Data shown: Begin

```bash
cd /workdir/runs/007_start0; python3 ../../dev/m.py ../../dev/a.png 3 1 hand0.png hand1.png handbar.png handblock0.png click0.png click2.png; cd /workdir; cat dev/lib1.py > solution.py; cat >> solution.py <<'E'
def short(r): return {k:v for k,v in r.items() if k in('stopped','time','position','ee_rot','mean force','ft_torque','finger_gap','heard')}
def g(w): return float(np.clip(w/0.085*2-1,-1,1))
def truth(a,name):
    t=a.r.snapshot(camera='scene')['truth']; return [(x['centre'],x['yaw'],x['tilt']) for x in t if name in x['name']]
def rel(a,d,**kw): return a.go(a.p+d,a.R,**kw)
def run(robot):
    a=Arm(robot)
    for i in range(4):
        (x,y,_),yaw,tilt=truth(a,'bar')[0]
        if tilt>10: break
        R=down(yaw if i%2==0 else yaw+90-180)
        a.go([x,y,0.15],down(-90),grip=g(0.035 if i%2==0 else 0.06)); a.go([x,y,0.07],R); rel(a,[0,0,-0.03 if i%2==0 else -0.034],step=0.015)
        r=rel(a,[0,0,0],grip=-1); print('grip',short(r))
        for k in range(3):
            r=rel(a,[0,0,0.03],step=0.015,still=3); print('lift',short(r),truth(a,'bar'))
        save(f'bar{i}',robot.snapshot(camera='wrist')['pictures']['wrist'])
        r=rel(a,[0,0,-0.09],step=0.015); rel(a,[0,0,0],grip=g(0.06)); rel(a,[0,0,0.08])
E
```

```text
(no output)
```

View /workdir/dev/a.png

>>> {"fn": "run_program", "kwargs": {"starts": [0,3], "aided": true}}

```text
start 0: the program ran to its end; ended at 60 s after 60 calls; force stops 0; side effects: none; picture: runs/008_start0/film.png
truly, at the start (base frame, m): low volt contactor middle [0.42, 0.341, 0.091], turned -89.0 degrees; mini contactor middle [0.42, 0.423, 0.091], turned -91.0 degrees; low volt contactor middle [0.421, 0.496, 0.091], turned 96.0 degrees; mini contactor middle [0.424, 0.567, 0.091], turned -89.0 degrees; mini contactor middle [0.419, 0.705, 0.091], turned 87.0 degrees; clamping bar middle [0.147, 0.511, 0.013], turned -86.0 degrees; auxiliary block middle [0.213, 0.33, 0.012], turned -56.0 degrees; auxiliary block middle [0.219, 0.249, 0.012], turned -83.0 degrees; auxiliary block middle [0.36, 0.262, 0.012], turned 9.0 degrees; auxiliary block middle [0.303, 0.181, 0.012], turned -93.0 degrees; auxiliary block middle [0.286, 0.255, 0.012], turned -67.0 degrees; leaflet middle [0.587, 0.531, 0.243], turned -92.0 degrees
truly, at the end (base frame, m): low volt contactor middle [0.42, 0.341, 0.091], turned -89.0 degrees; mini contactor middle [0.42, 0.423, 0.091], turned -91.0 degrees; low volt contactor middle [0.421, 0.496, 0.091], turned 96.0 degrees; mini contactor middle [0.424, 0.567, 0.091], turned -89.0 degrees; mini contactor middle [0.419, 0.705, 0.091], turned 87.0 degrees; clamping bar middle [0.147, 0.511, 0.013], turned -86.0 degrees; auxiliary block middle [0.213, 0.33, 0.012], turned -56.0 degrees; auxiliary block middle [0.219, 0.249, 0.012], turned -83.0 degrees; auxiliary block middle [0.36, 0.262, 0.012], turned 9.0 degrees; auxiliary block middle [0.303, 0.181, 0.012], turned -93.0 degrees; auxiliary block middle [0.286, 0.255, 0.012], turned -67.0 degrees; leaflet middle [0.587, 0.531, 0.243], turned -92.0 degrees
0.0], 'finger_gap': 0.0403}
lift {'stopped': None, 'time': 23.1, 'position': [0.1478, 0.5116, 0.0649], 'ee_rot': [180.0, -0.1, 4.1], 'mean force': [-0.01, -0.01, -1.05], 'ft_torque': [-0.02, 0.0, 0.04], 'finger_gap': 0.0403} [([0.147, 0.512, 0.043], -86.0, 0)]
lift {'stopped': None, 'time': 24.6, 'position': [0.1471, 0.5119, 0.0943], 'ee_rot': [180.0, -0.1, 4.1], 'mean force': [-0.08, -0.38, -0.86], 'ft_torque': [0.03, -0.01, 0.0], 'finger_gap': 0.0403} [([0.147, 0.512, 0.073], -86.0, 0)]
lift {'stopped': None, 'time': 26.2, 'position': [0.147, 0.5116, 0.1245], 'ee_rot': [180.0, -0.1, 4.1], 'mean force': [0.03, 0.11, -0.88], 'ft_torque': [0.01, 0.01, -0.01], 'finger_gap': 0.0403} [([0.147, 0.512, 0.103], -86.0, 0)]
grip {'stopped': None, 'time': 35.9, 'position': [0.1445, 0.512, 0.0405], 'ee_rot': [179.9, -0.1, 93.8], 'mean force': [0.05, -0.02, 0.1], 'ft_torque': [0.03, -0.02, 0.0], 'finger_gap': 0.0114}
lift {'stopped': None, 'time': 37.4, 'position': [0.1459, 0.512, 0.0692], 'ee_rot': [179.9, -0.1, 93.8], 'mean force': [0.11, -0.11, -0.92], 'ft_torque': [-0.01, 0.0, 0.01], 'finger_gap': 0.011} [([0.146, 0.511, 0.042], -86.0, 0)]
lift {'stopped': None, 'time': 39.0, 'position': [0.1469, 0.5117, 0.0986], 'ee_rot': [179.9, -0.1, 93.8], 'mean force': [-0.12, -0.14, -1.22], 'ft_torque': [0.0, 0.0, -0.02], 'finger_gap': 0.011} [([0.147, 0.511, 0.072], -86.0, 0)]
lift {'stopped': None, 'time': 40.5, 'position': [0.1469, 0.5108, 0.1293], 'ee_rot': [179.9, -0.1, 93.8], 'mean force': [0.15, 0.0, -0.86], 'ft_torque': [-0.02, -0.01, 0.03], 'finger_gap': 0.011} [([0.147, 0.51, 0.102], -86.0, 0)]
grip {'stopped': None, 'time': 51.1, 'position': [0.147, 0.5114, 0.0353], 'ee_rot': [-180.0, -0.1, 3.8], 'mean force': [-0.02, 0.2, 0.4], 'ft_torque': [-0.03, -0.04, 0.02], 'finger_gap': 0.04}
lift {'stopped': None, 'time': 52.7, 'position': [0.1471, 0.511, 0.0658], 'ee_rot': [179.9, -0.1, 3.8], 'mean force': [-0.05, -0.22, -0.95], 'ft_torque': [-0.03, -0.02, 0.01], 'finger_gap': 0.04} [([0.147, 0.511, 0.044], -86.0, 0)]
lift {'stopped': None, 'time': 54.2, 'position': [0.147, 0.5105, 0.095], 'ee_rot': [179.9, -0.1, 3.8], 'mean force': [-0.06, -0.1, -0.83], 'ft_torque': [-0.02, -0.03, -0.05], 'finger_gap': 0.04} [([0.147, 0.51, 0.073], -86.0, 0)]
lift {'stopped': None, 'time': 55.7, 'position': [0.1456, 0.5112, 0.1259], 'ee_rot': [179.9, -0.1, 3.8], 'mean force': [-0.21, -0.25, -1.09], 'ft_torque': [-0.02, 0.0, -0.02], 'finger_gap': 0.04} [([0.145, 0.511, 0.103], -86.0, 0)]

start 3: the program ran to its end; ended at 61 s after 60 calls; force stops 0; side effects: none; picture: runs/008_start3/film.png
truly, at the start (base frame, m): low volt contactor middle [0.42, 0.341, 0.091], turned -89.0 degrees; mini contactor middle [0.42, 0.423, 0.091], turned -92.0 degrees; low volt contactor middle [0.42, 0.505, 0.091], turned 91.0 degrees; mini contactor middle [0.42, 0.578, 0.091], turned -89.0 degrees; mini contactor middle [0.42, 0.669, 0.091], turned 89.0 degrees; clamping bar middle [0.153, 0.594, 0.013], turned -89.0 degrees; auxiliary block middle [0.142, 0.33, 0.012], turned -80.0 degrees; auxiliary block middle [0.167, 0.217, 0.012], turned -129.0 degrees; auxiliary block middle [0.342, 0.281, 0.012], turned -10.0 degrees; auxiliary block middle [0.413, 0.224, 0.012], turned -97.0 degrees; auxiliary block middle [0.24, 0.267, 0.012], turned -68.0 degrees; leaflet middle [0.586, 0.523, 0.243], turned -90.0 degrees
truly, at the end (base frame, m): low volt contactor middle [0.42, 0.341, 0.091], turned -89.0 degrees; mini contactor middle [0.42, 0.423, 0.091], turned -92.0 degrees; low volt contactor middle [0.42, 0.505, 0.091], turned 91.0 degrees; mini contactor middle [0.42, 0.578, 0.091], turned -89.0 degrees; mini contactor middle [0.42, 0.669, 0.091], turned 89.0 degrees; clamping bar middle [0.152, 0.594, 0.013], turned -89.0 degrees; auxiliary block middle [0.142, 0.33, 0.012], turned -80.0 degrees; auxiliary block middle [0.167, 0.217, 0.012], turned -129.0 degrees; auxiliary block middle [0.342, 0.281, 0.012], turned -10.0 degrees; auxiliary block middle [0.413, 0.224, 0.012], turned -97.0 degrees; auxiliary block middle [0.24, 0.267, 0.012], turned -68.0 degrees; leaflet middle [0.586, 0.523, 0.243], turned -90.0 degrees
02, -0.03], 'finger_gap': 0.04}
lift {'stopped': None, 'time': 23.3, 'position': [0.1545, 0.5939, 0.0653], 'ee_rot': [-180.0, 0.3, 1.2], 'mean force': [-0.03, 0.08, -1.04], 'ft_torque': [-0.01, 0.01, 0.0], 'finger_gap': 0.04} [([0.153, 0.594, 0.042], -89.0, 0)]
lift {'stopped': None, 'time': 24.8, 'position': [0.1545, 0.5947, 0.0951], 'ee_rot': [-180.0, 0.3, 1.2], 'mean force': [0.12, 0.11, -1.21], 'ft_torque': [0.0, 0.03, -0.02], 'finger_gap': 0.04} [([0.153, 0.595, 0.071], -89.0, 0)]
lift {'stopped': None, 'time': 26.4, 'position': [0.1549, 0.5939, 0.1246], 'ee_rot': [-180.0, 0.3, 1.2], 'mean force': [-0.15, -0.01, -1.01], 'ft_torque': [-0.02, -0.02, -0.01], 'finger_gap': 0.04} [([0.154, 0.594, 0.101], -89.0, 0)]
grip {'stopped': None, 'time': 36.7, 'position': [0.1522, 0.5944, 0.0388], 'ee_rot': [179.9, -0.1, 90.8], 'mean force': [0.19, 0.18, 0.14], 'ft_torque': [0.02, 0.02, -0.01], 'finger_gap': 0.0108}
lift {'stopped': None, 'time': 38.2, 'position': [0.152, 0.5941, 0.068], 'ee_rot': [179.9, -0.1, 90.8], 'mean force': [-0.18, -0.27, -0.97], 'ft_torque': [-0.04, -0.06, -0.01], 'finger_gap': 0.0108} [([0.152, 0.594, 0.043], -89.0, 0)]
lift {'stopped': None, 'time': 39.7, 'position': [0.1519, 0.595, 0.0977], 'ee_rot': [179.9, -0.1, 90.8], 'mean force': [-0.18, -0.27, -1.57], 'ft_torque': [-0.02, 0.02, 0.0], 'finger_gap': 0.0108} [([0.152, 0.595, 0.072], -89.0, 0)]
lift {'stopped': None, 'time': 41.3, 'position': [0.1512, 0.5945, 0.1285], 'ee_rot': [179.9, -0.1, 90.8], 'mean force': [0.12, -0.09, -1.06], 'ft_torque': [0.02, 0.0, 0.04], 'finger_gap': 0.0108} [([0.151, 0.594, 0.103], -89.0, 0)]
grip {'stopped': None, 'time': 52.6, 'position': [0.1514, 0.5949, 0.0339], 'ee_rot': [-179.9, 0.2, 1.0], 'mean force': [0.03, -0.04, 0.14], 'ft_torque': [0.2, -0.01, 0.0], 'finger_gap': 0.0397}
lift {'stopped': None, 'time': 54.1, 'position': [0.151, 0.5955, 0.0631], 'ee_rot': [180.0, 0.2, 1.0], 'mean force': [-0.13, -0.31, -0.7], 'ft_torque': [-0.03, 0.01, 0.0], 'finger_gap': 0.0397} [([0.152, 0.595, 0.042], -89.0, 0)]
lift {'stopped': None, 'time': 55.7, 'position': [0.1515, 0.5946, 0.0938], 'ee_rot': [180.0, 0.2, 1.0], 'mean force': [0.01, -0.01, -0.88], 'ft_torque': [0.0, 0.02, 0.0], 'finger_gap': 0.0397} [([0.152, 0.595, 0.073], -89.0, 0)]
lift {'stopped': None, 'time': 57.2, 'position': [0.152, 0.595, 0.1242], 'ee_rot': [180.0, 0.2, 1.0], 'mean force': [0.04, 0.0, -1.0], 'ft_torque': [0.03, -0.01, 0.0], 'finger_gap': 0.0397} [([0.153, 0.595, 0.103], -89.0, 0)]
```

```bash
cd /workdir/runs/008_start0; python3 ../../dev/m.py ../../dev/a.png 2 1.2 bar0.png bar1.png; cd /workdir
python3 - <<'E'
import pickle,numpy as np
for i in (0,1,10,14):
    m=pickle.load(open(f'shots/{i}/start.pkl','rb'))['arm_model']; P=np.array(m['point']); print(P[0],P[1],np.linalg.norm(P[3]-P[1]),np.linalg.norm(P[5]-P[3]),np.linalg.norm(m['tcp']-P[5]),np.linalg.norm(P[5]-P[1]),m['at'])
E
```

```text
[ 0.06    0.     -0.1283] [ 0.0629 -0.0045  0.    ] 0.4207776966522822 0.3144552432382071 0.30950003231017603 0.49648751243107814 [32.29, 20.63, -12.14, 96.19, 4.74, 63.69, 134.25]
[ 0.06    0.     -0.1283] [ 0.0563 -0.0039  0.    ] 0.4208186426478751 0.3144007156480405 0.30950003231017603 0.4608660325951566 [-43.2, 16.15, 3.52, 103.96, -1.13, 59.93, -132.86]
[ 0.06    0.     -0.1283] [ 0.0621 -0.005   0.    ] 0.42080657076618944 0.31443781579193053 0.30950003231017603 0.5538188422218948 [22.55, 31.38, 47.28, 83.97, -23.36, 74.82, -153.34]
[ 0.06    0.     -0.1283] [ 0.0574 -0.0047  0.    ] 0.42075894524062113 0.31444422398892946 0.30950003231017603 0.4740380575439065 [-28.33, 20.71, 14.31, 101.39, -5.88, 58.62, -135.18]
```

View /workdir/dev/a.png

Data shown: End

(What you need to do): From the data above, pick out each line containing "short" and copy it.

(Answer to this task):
def short(r): return {k:v for k,v in r.items() if k in('stopped','time','position','ee_rot','mean force','ft_torque','finger_gap','heard')}
        r=rel(a,[0,0,0],grip=-1); print('grip',short(r))
            r=rel(a,[0,0,0.03],step=0.015,still=3); print('lift',short(r),truth(a,'bar'))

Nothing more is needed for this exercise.